Research and Exhibitions

She started her career[10] by founding the exhibition program at 319 Scholes,[11] an organization and collective of artists,[12] curators,[13] writers,[14] hackers,[15] coders,[16] and activists[17] based in Brooklyn, New York. 319 Scholes focused on digital arts and interdisciplinary explorations of networked culture, especially the role of technology in everyday life,[18] and promoted a “new era of openness and transparency in curatorial practice.”[19] The exhibitions, workshops, and screenings at 319 Scholes contributed to the Net Art and Post-Internet Art movements.[20]

Howard's first exhibition[21] was DUMP.FM IRL which showcased work created by users of DUMP.FM, an image-based chat room for real-time communication[22] cofounded by artist Ryder Ripps. Of the exhibition, critic Paddy Johnson wrote: “The collective picture formed was that of a unique community of makers, each using a lexicon of stock images, internet slang and animated gifs. This is the new art we've been waiting to see for the last 30 years.”[23] Johnson named the exhibition one of the “10 Best Exhibitions of 2010.”[24]
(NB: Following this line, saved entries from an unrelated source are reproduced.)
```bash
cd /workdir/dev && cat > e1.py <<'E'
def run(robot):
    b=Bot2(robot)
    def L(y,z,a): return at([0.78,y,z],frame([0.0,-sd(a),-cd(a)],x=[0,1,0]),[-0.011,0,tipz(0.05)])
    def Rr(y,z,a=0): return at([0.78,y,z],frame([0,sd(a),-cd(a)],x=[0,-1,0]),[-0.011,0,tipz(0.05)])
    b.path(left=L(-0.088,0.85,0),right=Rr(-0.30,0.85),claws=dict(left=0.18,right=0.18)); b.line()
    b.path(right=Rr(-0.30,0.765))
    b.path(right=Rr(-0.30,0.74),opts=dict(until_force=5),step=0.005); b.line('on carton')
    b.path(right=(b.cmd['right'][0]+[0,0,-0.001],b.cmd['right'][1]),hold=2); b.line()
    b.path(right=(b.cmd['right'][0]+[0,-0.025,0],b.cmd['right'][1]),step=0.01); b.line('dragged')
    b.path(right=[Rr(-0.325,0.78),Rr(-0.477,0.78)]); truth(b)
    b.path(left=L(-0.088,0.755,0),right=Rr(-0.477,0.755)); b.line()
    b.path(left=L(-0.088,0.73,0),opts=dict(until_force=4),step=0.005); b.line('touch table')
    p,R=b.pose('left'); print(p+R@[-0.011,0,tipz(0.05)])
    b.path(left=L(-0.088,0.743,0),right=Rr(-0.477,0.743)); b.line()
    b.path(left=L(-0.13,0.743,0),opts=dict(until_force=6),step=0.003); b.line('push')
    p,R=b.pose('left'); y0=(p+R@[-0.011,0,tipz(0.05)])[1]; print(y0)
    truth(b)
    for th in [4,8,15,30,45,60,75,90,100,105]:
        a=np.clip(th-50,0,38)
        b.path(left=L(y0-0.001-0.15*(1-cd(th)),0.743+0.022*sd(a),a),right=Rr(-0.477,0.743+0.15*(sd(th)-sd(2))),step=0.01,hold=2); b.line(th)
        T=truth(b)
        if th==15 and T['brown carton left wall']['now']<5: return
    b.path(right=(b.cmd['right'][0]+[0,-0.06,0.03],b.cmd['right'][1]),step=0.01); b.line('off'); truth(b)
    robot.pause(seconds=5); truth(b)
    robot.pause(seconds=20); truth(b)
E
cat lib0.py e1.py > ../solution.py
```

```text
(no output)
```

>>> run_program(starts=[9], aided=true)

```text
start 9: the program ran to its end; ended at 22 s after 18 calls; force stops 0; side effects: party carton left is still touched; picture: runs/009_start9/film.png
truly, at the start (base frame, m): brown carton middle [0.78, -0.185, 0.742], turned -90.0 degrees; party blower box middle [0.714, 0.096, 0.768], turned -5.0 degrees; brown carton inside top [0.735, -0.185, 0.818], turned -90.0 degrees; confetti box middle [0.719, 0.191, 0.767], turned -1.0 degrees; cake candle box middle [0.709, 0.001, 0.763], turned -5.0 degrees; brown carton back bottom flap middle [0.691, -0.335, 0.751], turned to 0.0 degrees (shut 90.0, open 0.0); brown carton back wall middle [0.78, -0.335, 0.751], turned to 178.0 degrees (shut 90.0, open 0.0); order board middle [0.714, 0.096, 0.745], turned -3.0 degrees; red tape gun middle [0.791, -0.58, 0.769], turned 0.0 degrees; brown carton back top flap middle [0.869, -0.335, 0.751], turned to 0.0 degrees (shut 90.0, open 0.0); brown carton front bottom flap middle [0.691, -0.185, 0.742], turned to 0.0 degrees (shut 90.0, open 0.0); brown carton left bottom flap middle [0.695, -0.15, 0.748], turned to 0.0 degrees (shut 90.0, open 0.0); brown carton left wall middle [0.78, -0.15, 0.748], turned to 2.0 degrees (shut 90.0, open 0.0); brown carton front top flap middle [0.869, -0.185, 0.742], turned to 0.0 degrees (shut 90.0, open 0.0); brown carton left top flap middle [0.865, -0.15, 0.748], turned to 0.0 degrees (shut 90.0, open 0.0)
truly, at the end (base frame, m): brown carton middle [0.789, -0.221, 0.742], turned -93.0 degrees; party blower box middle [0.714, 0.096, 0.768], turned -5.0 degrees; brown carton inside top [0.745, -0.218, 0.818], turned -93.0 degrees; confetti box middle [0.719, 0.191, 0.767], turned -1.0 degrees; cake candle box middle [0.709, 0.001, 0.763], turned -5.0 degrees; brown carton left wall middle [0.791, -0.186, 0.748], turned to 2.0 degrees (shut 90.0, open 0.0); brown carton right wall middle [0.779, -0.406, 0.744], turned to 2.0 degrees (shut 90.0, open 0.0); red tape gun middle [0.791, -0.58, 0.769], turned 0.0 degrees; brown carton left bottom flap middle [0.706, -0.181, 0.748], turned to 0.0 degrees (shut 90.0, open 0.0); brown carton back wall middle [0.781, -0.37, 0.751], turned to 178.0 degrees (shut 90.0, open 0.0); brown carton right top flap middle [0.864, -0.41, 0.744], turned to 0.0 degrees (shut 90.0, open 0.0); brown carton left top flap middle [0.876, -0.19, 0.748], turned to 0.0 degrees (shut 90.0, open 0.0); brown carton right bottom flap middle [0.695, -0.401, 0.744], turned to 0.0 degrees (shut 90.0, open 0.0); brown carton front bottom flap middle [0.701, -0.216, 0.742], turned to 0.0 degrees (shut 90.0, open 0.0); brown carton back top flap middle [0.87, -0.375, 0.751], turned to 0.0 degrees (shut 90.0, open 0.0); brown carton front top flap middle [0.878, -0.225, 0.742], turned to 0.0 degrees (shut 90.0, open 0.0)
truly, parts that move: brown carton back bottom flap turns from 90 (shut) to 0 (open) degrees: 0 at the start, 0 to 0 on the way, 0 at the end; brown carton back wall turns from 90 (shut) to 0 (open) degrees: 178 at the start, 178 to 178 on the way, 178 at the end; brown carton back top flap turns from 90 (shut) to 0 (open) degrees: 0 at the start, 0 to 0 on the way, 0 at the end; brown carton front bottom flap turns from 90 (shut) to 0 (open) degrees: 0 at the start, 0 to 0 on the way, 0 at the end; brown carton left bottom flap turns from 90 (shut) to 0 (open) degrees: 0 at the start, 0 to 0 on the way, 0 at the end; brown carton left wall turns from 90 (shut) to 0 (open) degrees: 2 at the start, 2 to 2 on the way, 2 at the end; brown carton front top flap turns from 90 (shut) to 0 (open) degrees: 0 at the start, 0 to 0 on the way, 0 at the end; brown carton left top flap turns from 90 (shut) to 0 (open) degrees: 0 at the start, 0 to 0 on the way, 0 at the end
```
From 2012-2013, Howard was the Curatorial Fellow at Eyebeam Art & Technology Center. While at Eyebeam, Howard curated F.A.T. Gold: Five Years of Free Art & Technology,[25] a retrospective of F.A.T. Lab, an organization that's “part artist collective, part hacktivist cell, and part Silicon Valley think tank."[26] The exhibition presented works from the collective's history as well as new commissions, such as Ideas Worth Spreading by Evan Roth and 3D printed artworks.[27] F.A.T. Lab members, including Addie Wagenknecht, Chris Poole (moot), Geraldine Juárez, Jamie Wilkinson, Jonah Peretti, Becky Stern, and Golan Levin, convened during the exhibition for talks, workshops, and to produce new works.[28] As part of the opening, graffiti artist KATSU tagged Eyebeam's façade with a fire extinguisher, accidentally splashing some of the pigment on Paula Cooper Gallery[29] which was “a perfect example of F.A.T.’s IRL trolling practices.”[30]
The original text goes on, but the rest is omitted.